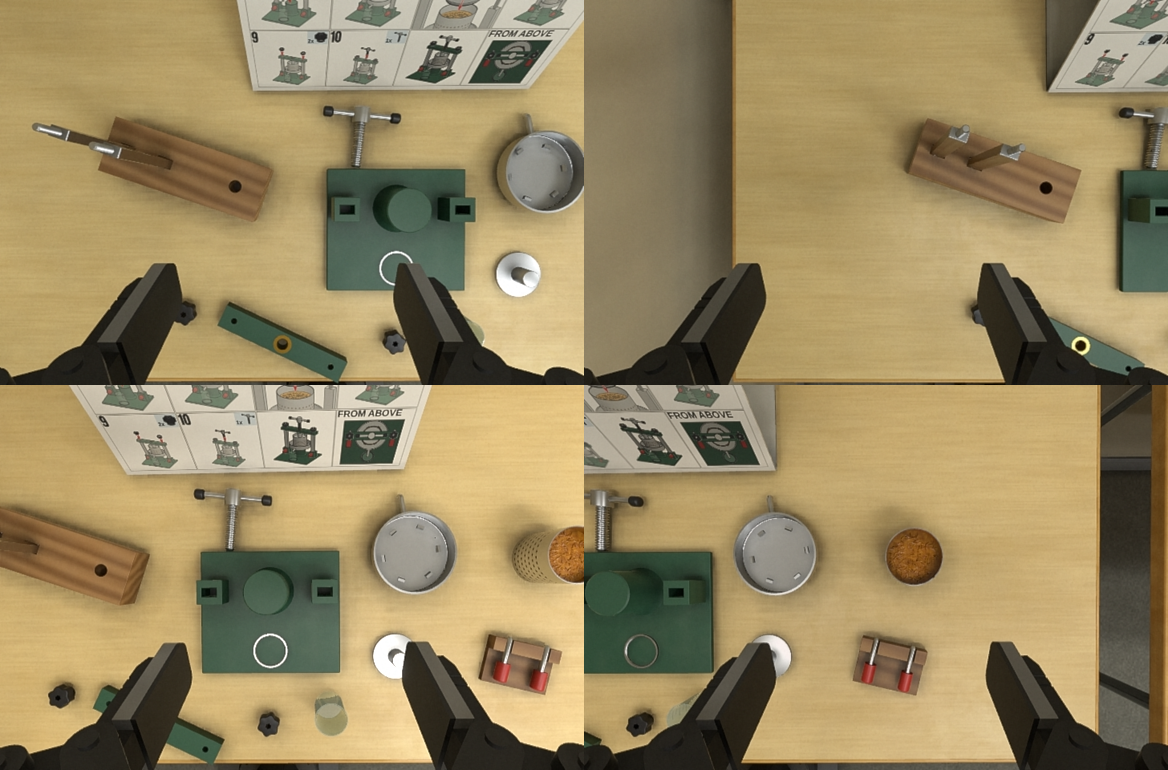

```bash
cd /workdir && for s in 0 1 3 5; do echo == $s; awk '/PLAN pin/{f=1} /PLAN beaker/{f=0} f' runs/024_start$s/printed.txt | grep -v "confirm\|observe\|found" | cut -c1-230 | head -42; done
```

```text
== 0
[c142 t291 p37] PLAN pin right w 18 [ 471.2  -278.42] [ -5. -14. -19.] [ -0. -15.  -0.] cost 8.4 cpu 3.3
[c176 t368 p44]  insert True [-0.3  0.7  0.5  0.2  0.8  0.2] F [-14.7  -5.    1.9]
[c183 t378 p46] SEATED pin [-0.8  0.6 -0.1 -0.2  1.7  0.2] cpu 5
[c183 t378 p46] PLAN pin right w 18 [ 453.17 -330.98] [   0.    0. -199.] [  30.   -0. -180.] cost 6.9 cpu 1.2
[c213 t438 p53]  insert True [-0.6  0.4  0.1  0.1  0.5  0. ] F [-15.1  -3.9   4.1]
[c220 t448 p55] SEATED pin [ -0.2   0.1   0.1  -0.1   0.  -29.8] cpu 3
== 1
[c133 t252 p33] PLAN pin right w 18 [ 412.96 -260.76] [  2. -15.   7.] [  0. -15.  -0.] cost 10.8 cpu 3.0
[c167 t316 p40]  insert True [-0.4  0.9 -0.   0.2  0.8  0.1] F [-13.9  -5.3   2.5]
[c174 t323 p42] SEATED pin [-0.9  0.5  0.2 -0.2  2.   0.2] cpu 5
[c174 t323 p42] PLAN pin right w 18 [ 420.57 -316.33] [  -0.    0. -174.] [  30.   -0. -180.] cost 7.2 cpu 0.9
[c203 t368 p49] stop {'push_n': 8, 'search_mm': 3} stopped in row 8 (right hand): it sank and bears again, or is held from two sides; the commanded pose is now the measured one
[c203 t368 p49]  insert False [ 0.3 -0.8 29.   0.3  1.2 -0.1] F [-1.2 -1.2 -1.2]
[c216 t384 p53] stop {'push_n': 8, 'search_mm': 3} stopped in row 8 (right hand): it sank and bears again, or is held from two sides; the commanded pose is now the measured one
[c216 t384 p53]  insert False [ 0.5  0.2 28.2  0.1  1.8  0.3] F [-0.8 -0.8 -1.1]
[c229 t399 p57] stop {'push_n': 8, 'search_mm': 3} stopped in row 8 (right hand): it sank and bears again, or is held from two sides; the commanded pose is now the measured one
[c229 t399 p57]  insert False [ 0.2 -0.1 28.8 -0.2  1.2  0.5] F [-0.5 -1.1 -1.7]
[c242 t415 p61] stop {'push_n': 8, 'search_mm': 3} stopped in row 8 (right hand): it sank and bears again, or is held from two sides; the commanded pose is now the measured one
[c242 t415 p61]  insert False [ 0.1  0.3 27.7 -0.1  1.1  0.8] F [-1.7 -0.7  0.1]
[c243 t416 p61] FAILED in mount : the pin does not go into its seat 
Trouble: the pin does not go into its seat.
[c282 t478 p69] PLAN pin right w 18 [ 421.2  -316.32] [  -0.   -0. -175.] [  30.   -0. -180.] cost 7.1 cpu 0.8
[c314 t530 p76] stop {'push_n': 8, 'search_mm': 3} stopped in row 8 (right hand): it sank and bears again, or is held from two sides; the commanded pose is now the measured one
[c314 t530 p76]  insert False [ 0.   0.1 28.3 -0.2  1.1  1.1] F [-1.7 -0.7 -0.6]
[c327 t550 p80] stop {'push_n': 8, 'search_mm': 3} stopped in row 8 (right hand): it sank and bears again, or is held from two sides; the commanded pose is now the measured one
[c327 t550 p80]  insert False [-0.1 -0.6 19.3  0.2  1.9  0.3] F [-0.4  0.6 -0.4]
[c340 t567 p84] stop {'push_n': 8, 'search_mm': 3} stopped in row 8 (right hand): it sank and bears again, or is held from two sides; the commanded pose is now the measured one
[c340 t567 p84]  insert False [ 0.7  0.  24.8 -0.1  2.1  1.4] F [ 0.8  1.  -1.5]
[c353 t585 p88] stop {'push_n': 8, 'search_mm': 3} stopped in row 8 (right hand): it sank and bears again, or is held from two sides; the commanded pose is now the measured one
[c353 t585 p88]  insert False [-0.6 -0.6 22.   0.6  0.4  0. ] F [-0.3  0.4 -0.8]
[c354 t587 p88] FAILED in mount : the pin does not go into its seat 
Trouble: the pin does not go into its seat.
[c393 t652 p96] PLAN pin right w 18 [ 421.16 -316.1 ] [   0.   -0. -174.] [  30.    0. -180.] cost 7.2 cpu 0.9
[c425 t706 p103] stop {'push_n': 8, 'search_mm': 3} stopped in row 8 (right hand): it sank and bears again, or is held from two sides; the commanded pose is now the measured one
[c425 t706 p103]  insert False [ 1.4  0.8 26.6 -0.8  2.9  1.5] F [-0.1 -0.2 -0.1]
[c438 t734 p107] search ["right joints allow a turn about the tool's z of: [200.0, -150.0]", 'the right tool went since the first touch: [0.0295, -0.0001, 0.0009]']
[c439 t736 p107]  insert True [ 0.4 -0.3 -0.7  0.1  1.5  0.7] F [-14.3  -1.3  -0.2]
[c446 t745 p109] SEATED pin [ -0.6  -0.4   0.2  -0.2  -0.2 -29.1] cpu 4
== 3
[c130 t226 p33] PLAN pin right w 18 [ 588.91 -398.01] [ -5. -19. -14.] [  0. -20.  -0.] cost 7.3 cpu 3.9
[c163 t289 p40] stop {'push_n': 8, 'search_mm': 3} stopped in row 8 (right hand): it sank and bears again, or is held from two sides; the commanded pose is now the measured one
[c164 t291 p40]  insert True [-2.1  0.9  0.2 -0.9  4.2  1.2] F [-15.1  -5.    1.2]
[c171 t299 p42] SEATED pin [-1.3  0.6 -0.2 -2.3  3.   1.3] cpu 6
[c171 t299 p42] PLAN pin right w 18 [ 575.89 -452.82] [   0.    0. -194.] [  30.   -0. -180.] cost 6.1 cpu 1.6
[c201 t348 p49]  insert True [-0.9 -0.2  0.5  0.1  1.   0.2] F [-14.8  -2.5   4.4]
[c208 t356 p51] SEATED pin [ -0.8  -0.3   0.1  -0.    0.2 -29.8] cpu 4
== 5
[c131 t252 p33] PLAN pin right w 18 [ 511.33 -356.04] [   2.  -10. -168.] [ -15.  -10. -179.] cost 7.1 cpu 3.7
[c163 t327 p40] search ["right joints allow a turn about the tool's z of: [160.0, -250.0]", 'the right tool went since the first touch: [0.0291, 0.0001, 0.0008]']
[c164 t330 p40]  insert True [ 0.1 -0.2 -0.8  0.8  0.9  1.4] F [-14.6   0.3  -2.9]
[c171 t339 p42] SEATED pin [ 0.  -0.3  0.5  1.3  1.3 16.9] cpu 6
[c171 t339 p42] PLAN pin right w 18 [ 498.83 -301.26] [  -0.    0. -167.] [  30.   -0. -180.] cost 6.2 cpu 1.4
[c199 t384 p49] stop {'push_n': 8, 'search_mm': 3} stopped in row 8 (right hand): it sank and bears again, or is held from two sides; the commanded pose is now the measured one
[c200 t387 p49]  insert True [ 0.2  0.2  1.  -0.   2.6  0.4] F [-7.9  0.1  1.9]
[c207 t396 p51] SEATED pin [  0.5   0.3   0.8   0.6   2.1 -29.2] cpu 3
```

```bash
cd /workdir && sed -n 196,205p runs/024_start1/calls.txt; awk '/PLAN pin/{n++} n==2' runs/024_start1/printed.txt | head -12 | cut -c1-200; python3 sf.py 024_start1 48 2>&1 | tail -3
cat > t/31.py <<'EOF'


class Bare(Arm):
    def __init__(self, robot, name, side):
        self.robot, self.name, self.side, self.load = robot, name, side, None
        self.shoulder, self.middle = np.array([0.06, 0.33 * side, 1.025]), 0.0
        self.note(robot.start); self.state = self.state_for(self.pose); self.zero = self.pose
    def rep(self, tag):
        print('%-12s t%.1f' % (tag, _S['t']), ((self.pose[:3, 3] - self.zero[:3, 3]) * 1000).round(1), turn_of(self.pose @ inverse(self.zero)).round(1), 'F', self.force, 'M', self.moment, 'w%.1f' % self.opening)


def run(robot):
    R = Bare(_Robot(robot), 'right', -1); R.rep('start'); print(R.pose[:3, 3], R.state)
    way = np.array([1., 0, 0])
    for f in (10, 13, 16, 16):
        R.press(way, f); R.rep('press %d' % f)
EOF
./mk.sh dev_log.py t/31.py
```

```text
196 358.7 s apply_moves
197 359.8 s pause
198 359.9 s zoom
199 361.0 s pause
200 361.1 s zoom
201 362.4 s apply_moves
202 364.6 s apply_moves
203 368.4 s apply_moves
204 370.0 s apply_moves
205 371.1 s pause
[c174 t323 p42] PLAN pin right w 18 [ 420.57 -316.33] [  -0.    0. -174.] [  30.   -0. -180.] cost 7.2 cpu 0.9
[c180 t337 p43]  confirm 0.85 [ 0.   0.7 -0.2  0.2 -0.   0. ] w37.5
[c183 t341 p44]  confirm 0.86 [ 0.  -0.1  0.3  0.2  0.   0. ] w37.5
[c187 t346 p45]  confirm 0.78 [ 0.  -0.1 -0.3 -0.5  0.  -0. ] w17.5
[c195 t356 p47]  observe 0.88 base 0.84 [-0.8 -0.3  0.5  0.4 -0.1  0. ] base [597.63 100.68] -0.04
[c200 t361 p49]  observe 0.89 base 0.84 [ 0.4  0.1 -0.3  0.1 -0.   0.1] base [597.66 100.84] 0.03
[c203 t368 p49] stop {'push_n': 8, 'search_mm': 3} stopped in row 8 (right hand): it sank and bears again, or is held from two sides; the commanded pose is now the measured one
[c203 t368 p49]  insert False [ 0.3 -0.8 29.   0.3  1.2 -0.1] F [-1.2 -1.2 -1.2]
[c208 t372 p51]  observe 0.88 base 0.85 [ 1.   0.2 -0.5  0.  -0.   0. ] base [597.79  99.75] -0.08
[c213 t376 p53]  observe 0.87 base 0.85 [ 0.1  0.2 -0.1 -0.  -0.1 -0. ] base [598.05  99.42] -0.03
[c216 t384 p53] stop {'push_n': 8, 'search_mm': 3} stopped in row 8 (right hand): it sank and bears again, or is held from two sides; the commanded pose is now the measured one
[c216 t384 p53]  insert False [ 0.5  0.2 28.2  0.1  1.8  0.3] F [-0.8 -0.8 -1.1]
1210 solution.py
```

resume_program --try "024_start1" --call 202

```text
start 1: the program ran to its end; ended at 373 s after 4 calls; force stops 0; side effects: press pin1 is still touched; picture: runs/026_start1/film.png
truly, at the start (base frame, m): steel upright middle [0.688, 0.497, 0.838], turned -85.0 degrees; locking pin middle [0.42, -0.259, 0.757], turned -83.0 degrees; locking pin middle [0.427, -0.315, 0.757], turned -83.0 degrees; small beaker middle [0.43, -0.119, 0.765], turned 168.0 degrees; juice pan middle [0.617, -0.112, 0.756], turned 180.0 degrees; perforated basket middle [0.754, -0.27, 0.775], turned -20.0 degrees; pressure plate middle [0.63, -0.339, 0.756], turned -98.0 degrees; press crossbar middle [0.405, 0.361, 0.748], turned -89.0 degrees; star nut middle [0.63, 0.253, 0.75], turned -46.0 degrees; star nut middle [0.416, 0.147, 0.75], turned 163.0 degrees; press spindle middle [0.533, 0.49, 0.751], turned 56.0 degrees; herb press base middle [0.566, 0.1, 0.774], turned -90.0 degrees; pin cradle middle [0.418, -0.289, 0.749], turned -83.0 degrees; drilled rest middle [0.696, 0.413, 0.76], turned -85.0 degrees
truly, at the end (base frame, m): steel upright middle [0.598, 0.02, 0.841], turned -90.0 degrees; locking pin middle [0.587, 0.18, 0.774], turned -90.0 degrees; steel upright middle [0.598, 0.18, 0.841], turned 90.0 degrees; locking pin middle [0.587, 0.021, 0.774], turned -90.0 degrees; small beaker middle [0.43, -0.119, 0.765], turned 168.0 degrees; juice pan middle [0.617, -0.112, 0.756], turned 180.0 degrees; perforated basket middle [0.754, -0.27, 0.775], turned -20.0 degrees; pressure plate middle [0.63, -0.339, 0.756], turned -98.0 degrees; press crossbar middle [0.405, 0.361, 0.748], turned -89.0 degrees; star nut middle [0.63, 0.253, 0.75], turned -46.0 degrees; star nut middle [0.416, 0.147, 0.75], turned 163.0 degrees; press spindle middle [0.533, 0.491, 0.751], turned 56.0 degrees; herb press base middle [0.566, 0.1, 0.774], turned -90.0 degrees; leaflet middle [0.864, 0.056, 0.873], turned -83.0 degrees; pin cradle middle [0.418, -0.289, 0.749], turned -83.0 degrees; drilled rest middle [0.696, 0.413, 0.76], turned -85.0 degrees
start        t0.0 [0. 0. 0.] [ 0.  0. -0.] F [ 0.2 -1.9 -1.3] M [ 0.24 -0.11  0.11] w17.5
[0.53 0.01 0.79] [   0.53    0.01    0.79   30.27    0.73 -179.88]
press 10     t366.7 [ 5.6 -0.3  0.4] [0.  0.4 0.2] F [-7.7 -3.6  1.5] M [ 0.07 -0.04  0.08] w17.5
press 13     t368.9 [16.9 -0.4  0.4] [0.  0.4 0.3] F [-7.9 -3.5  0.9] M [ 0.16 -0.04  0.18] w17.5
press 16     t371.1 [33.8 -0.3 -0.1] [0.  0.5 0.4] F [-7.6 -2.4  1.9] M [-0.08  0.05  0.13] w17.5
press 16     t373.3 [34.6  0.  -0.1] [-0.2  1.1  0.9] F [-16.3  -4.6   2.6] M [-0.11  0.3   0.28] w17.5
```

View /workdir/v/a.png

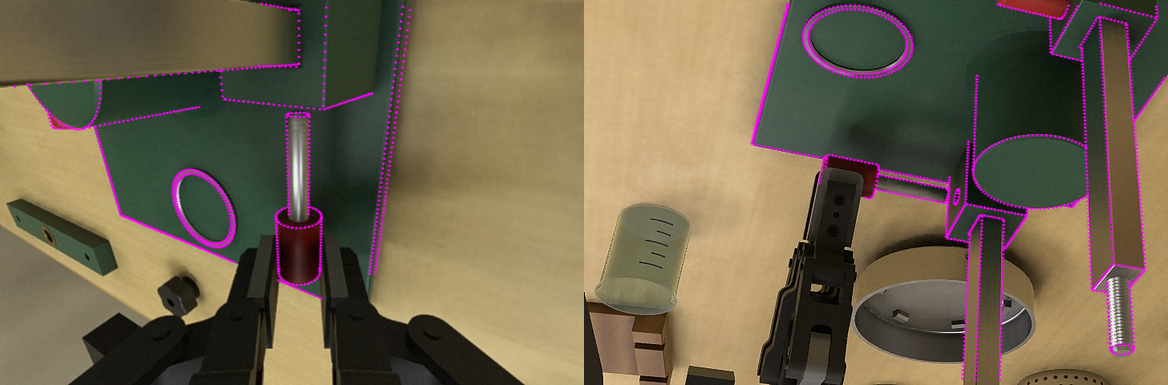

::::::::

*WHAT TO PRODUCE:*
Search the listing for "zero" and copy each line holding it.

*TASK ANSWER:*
        self.note(robot.start); self.state = self.state_for(self.pose); self.zero = self.pose
        print('%-12s t%.1f' % (tag, _S['t']), ((self.pose[:3, 3] - self.zero[:3, 3]) * 1000).round(1), turn_of(self.pose @ inverse(self.zero)).round(1), 'F', self.force, 'M', self.moment, 'w%.1f' % self.opening)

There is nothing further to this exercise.